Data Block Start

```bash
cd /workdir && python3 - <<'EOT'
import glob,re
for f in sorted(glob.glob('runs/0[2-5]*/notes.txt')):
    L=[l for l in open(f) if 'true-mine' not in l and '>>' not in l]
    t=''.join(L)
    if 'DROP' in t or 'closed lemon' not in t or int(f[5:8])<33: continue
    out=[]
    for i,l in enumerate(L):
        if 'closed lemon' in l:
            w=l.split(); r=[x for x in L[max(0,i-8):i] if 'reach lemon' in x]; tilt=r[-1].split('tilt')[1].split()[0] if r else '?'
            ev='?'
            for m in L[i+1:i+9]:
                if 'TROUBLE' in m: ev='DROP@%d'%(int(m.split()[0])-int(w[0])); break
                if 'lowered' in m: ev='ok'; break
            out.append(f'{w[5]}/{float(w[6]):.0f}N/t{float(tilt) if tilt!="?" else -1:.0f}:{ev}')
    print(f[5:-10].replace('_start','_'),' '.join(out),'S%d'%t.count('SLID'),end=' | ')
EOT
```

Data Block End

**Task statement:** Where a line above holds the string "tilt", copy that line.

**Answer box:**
            w=l.split(); r=[x for x in L[max(0,i-8):i] if 'reach lemon' in x]; tilt=r[-1].split('tilt')[1].split()[0] if r else '?'
            out.append(f'{w[5]}/{float(w[6]):.0f}N/t{float(tilt) if tilt!="?" else -1:.0f}:{ev}')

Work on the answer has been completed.